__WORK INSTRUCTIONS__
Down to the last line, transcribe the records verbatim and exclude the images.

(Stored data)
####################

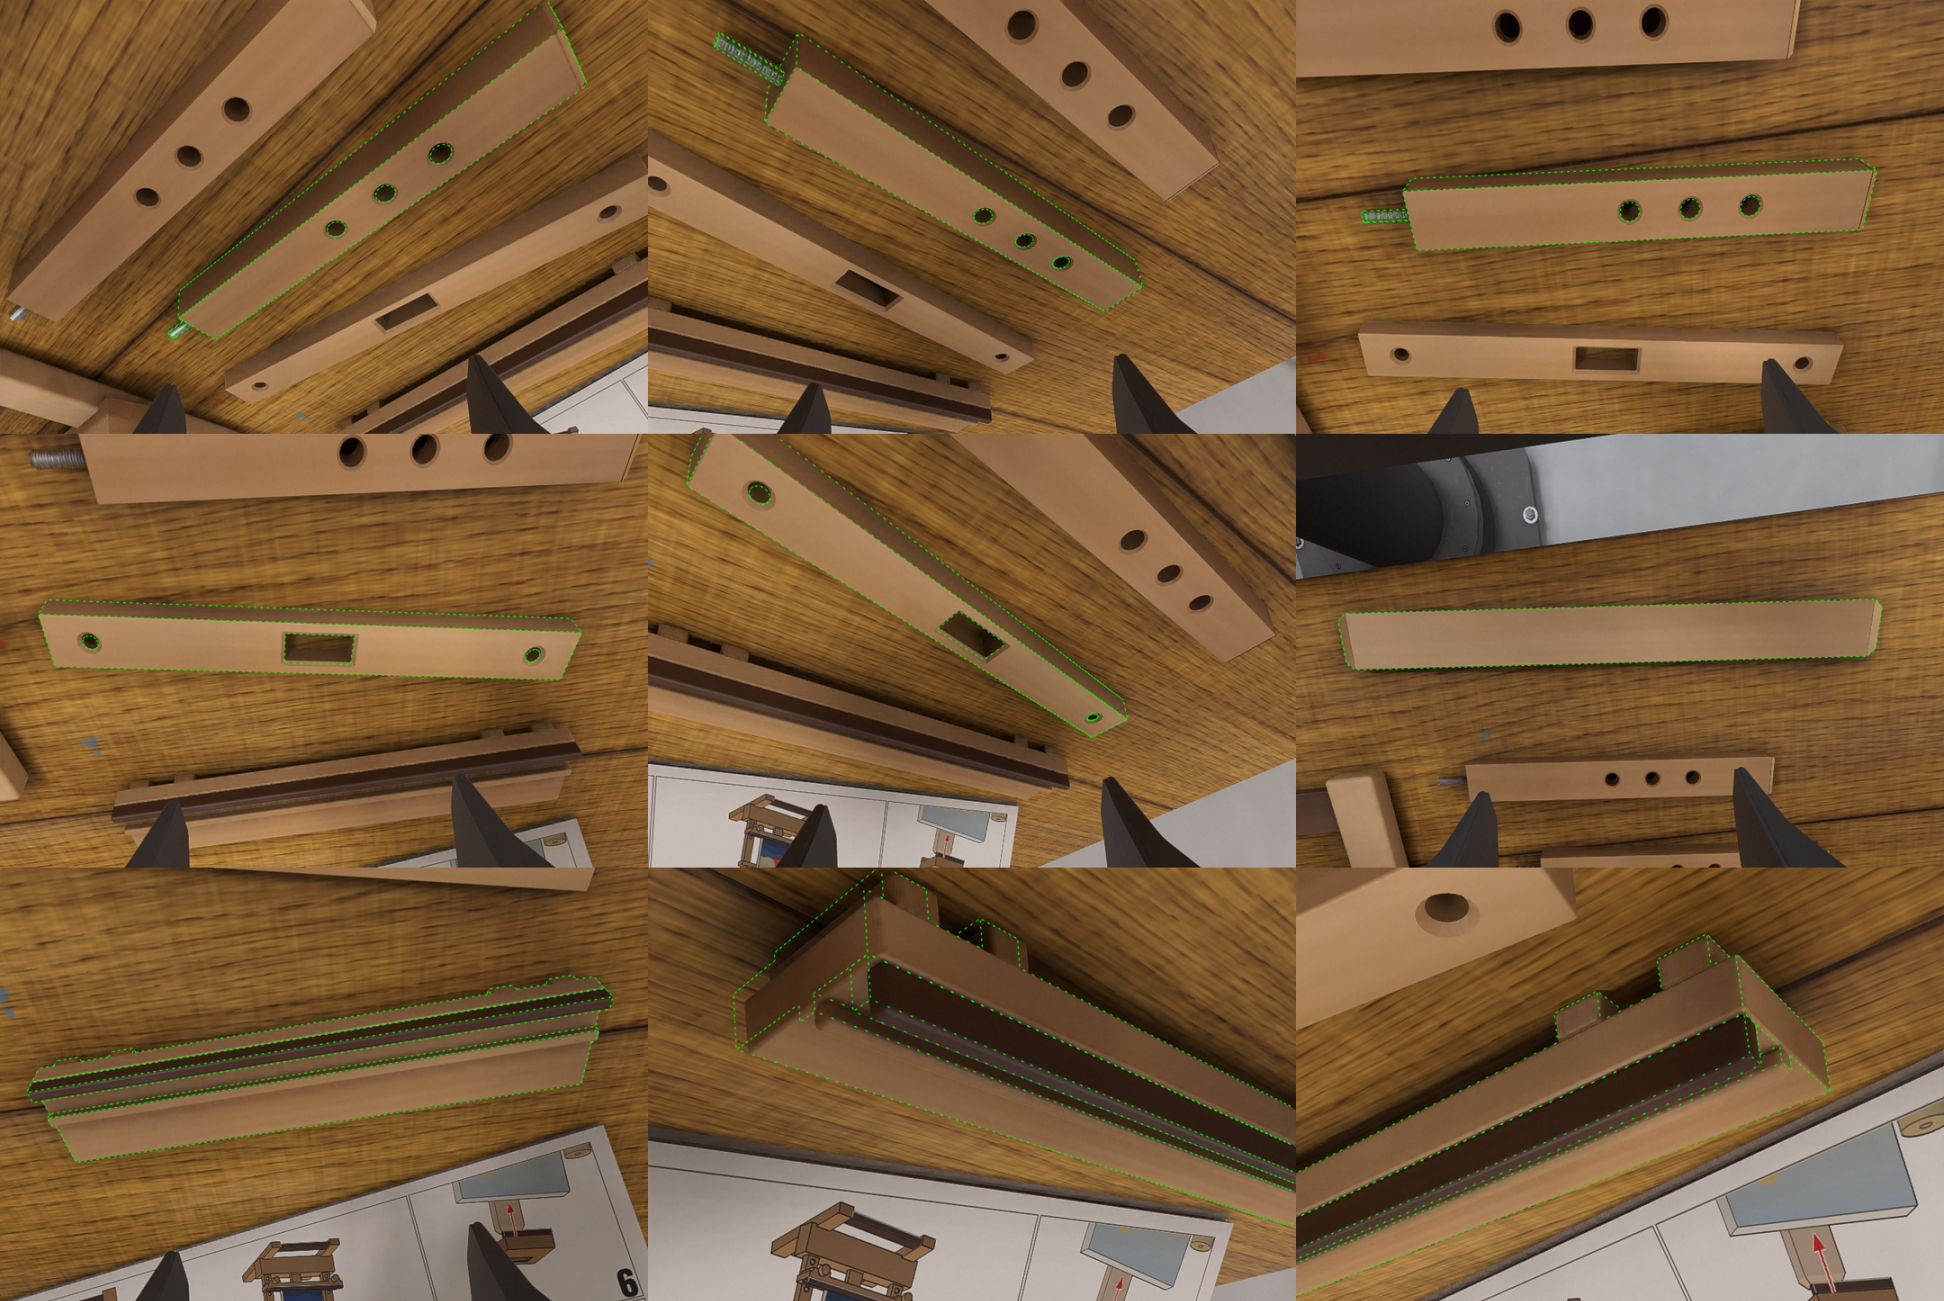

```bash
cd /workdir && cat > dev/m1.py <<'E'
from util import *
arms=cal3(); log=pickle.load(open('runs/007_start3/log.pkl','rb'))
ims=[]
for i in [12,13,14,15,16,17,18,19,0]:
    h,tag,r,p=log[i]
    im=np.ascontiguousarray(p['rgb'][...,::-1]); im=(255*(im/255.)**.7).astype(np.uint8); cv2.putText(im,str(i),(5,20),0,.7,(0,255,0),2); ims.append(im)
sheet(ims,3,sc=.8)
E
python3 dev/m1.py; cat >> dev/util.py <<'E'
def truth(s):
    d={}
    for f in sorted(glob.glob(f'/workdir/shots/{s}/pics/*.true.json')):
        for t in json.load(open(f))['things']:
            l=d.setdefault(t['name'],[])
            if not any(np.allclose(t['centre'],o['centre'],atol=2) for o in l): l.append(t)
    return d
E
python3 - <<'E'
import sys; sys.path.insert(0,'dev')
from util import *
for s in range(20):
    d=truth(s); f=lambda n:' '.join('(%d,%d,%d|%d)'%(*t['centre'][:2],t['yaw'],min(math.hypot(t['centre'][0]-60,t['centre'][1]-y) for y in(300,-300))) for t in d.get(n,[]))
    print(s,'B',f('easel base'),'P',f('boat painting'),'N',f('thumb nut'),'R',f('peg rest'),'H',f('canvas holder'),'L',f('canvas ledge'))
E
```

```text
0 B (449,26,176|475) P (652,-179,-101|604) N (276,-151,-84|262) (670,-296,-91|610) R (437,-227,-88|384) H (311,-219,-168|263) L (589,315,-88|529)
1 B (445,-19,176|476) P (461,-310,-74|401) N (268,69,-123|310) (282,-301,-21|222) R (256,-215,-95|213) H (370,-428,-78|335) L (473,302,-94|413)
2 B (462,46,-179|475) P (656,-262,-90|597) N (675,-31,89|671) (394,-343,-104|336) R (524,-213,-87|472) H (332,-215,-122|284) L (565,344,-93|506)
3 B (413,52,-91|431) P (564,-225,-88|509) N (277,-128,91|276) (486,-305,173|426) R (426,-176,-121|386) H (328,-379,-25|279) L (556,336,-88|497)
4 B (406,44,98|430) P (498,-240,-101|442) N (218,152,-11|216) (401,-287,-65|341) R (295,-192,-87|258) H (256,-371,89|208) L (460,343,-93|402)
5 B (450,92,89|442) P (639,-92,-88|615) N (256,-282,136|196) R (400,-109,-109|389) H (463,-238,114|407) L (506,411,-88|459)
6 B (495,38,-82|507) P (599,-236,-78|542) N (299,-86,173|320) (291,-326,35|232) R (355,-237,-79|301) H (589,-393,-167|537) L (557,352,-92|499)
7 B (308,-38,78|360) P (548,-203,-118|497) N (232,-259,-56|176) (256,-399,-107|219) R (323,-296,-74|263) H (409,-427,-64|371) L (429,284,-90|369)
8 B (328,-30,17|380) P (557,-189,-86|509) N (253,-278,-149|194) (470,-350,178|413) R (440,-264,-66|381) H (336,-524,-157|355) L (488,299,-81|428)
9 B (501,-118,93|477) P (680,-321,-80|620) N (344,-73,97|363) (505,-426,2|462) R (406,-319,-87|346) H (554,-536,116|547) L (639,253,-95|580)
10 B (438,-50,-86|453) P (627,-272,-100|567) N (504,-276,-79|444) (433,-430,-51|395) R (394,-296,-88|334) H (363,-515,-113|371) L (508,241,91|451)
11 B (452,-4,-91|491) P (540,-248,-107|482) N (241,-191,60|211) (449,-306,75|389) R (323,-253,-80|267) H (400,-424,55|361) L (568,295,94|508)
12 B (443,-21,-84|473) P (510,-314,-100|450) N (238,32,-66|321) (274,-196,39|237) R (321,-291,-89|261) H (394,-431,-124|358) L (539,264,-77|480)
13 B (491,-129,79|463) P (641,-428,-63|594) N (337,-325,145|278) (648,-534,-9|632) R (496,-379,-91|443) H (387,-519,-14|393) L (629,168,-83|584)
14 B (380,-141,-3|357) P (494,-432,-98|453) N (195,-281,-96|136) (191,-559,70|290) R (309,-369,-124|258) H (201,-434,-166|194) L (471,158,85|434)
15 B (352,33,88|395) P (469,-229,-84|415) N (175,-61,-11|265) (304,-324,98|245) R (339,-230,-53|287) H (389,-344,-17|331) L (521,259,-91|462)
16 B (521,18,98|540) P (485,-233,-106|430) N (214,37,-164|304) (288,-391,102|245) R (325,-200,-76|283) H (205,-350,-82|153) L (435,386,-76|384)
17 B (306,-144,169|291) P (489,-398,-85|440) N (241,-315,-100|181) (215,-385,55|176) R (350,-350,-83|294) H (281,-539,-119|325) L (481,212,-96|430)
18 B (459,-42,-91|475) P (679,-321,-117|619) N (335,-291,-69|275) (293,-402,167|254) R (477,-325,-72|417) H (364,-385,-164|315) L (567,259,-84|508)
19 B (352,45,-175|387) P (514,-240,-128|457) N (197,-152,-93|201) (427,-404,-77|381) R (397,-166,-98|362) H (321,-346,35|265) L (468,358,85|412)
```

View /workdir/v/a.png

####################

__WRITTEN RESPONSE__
```bash
cd /workdir && cat > dev/m1.py <<'E'
from util import *
arms=cal3(); log=pickle.load(open('runs/007_start3/log.pkl','rb'))
ims=[]
for i in [12,13,14,15,16,17,18,19,0]:
    h,tag,r,p=log[i]
    im=np.ascontiguousarray(p['rgb'][...,::-1]); im=(255*(im/255.)**.7).astype(np.uint8); cv2.putText(im,str(i),(5,20),0,.7,(0,255,0),2); ims.append(im)
sheet(ims,3,sc=.8)
E
python3 dev/m1.py; cat >> dev/util.py <<'E'
def truth(s):
    d={}
    for f in sorted(glob.glob(f'/workdir/shots/{s}/pics/*.true.json')):
        for t in json.load(open(f))['things']:
            l=d.setdefault(t['name'],[])
            if not any(np.allclose(t['centre'],o['centre'],atol=2) for o in l): l.append(t)
    return d
E
python3 - <<'E'
import sys; sys.path.insert(0,'dev')
from util import *
for s in range(20):
    d=truth(s); f=lambda n:' '.join('(%d,%d,%d|%d)'%(*t['centre'][:2],t['yaw'],min(math.hypot(t['centre'][0]-60,t['centre'][1]-y) for y in(300,-300))) for t in d.get(n,[]))
    print(s,'B',f('easel base'),'P',f('boat painting'),'N',f('thumb nut'),'R',f('peg rest'),'H',f('canvas holder'),'L',f('canvas ledge'))
E
```

```text
0 B (449,26,176|475) P (652,-179,-101|604) N (276,-151,-84|262) (670,-296,-91|610) R (437,-227,-88|384) H (311,-219,-168|263) L (589,315,-88|529)
1 B (445,-19,176|476) P (461,-310,-74|401) N (268,69,-123|310) (282,-301,-21|222) R (256,-215,-95|213) H (370,-428,-78|335) L (473,302,-94|413)
2 B (462,46,-179|475) P (656,-262,-90|597) N (675,-31,89|671) (394,-343,-104|336) R (524,-213,-87|472) H (332,-215,-122|284) L (565,344,-93|506)
3 B (413,52,-91|431) P (564,-225,-88|509) N (277,-128,91|276) (486,-305,173|426) R (426,-176,-121|386) H (328,-379,-25|279) L (556,336,-88|497)
4 B (406,44,98|430) P (498,-240,-101|442) N (218,152,-11|216) (401,-287,-65|341) R (295,-192,-87|258) H (256,-371,89|208) L (460,343,-93|402)
5 B (450,92,89|442) P (639,-92,-88|615) N (256,-282,136|196) R (400,-109,-109|389) H (463,-238,114|407) L (506,411,-88|459)
6 B (495,38,-82|507) P (599,-236,-78|542) N (299,-86,173|320) (291,-326,35|232) R (355,-237,-79|301) H (589,-393,-167|537) L (557,352,-92|499)
7 B (308,-38,78|360) P (548,-203,-118|497) N (232,-259,-56|176) (256,-399,-107|219) R (323,-296,-74|263) H (409,-427,-64|371) L (429,284,-90|369)
8 B (328,-30,17|380) P (557,-189,-86|509) N (253,-278,-149|194) (470,-350,178|413) R (440,-264,-66|381) H (336,-524,-157|355) L (488,299,-81|428)
9 B (501,-118,93|477) P (680,-321,-80|620) N (344,-73,97|363) (505,-426,2|462) R (406,-319,-87|346) H (554,-536,116|547) L (639,253,-95|580)
10 B (438,-50,-86|453) P (627,-272,-100|567) N (504,-276,-79|444) (433,-430,-51|395) R (394,-296,-88|334) H (363,-515,-113|371) L (508,241,91|451)
11 B (452,-4,-91|491) P (540,-248,-107|482) N (241,-191,60|211) (449,-306,75|389) R (323,-253,-80|267) H (400,-424,55|361) L (568,295,94|508)
12 B (443,-21,-84|473) P (510,-314,-100|450) N (238,32,-66|321) (274,-196,39|237) R (321,-291,-89|261) H (394,-431,-124|358) L (539,264,-77|480)
13 B (491,-129,79|463) P (641,-428,-63|594) N (337,-325,145|278) (648,-534,-9|632) R (496,-379,-91|443) H (387,-519,-14|393) L (629,168,-83|584)
14 B (380,-141,-3|357) P (494,-432,-98|453) N (195,-281,-96|136) (191,-559,70|290) R (309,-369,-124|258) H (201,-434,-166|194) L (471,158,85|434)
15 B (352,33,88|395) P (469,-229,-84|415) N (175,-61,-11|265) (304,-324,98|245) R (339,-230,-53|287) H (389,-344,-17|331) L (521,259,-91|462)
16 B (521,18,98|540) P (485,-233,-106|430) N (214,37,-164|304) (288,-391,102|245) R (325,-200,-76|283) H (205,-350,-82|153) L (435,386,-76|384)
17 B (306,-144,169|291) P (489,-398,-85|440) N (241,-315,-100|181) (215,-385,55|176) R (350,-350,-83|294) H (281,-539,-119|325) L (481,212,-96|430)
18 B (459,-42,-91|475) P (679,-321,-117|619) N (335,-291,-69|275) (293,-402,167|254) R (477,-325,-72|417) H (364,-385,-164|315) L (567,259,-84|508)
19 B (352,45,-175|387) P (514,-240,-128|457) N (197,-152,-93|201) (427,-404,-77|381) R (397,-166,-98|362) H (321,-346,35|265) L (468,358,85|412)
```

View /workdir/v/a.png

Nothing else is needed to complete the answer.